The major opposition parties condemned Hernández's reelection attempt. LIBRE, former members of the PAC, and the small Innovation and Unity Party formed the Opposition Alliance Against the Dictatorship and united behind Nasralla in the presidential race. The PL opted to field a separate candidate, Luis Zelaya, an academic and former university rector.
The TSE did not report any election results for nearly nine hours after polls closed in Honduras, by which time Nasralla and Hernández both had claimed victory. The initial report from the TSE, with 57% of votes counted, placed Nasralla in the lead with 45%, followed by Hernández at 40% and Zelaya at 14%. Zelaya recognized Nasralla as the winner, but Hernández insisted he would be reelected once the PN's strongholds in rural Honduras reported their results.
The vote totals remained unchanged for a day and a half, leading Nasralla and some analysts to question whether Hernández was trying to alter the election result. One report asserted that the PN was negotiating with opposition parties to ensure immunity from prosecution for current officials and a share of positions in the next government. The opposition had been warning about potential fraud for months and alleged plans to rig the election circulated in the days before the vote. International electoral observers and the U.S. State Department have urged Hondurans to remain calm and called on the TSE to process the remaining votes expeditiously and transparently. The TSE has had shifting explanations for the delays.

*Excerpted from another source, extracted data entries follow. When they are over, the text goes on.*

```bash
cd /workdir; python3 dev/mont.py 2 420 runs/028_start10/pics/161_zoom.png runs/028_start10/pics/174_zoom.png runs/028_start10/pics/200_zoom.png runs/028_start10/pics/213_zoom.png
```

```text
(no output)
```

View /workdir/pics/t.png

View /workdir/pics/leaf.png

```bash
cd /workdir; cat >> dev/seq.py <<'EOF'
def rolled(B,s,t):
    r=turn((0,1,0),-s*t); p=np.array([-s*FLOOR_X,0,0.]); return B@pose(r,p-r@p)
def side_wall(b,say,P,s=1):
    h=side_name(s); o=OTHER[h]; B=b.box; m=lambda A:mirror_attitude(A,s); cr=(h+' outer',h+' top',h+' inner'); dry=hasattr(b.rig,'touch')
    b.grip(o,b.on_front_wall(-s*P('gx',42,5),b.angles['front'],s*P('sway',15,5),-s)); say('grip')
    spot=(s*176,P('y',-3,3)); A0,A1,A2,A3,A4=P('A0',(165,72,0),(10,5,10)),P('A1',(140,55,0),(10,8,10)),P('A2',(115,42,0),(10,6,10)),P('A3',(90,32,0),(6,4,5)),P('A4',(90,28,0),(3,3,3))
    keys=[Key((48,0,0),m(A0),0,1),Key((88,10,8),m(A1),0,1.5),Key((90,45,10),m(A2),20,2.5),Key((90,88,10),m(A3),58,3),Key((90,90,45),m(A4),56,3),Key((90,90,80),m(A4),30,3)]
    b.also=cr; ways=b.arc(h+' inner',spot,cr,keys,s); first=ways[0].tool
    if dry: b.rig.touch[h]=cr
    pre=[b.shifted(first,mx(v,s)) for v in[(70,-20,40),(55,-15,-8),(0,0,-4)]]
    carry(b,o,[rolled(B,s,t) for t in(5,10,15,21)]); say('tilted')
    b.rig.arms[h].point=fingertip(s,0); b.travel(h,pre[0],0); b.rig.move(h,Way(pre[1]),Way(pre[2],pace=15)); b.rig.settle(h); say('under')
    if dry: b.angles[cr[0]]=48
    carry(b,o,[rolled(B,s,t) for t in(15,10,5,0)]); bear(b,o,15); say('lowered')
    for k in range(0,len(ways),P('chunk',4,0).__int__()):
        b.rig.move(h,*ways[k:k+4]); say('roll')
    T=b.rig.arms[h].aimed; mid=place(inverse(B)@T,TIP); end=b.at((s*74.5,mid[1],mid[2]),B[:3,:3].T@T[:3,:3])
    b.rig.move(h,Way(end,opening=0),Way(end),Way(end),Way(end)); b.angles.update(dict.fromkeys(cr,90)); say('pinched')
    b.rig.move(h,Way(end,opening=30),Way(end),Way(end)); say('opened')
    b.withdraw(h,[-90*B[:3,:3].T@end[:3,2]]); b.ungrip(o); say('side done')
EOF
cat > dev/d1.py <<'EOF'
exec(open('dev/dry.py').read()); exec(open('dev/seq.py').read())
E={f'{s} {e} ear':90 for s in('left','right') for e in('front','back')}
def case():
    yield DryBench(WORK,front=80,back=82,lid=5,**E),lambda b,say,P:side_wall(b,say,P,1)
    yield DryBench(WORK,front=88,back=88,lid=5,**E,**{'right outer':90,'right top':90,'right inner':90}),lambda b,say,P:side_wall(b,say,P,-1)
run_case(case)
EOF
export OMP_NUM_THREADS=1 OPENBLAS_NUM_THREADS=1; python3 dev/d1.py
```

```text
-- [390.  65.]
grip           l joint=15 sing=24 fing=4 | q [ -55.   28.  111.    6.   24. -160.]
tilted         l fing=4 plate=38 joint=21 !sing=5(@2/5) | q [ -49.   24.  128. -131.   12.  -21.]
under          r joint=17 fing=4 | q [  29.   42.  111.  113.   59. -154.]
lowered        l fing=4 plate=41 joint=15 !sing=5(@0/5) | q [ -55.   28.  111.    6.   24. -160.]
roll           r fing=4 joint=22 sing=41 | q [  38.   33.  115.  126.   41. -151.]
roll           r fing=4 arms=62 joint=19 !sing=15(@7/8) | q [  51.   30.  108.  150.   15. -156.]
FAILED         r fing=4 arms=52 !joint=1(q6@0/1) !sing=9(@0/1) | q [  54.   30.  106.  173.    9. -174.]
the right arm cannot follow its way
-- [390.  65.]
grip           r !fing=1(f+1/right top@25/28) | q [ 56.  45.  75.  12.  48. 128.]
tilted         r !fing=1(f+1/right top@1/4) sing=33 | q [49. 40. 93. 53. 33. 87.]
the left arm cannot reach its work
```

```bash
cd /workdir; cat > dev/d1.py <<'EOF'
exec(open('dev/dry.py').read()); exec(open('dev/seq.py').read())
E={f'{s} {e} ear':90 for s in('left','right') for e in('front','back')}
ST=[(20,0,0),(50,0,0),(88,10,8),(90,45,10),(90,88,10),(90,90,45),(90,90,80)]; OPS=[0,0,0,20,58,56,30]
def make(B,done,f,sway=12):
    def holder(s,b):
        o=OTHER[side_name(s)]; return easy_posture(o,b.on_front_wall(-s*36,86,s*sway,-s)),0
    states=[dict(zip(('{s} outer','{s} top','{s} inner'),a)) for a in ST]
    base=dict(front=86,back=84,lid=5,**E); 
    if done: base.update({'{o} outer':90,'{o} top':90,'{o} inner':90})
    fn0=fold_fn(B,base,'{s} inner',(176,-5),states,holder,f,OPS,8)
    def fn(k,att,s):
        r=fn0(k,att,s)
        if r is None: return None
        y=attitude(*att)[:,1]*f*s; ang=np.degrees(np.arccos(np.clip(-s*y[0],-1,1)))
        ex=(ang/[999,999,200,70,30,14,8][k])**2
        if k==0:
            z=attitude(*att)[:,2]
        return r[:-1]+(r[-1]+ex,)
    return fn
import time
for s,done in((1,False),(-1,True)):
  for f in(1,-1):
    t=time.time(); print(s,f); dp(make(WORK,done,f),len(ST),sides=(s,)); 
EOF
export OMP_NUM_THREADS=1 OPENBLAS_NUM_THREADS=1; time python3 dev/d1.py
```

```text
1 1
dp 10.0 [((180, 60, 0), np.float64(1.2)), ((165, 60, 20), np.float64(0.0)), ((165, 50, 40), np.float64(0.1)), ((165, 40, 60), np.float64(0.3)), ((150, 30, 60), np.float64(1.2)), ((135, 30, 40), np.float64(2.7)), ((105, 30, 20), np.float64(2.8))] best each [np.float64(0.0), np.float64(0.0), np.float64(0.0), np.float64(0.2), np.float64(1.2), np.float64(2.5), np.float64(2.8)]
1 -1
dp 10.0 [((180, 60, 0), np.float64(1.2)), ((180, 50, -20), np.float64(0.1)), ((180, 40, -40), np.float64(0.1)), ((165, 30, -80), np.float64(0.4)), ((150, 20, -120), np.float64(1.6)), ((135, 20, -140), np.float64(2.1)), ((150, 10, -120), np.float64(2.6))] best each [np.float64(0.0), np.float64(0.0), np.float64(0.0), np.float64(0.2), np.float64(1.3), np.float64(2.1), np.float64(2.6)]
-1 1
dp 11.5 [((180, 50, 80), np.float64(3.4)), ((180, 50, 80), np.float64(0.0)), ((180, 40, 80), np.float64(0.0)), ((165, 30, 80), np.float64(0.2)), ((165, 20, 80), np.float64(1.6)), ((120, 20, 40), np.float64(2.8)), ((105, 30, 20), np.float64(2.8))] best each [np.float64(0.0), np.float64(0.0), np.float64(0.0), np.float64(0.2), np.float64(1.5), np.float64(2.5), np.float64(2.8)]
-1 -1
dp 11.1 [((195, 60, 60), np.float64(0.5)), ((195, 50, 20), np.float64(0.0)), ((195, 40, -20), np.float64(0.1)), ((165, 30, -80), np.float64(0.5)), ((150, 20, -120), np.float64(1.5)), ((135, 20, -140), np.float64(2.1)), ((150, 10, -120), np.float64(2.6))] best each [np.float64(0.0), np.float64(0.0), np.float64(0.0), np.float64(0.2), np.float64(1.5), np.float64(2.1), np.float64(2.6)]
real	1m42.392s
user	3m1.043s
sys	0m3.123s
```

Facing domestic and international pressure, the TSE began to update the vote total on the afternoon of November 28. As of the morning of November 30, with nearly 89% of the vote counted, Hernández held a 42.5%-41.7% lead over Nasralla. Nasralla has called on his supporters to take to the streets.
U.S. policymakers have devoted renewed attention to Honduras and its Central American neighbors as the region has become a major transit corridor for illicit drugs and a significant source of irregular migration to the United States. U.S. assistance to Honduras has more than doubled since the 2014 launch of the U.S. Strategy for Engagement in Central America, which aims to promote prosperity, security, and good governance in the region. Although some analysts argue that Hernández has been a strong ally in these efforts, Members of Congress have expressed concerns about the centralization of power and human rights abuses that have occurred during his administration.
The outcome of the election could affect U.S. policy in Honduras significantly. Nasralla has called for deeper bilateral security cooperation but also has stated that he would review the U.S. troop presence in the country and alter many of Hernández's security policies. His coalition also has pledged to treat irregular migration as a human rights issue and to pursue a more independent foreign policy. A legitimate Hernández victory may allow the continuation of existing U.S. programs in Honduras; however, clear evidence of electoral fraud could push Honduras into political crisis and force a reassessment of U.S. engagement in the country.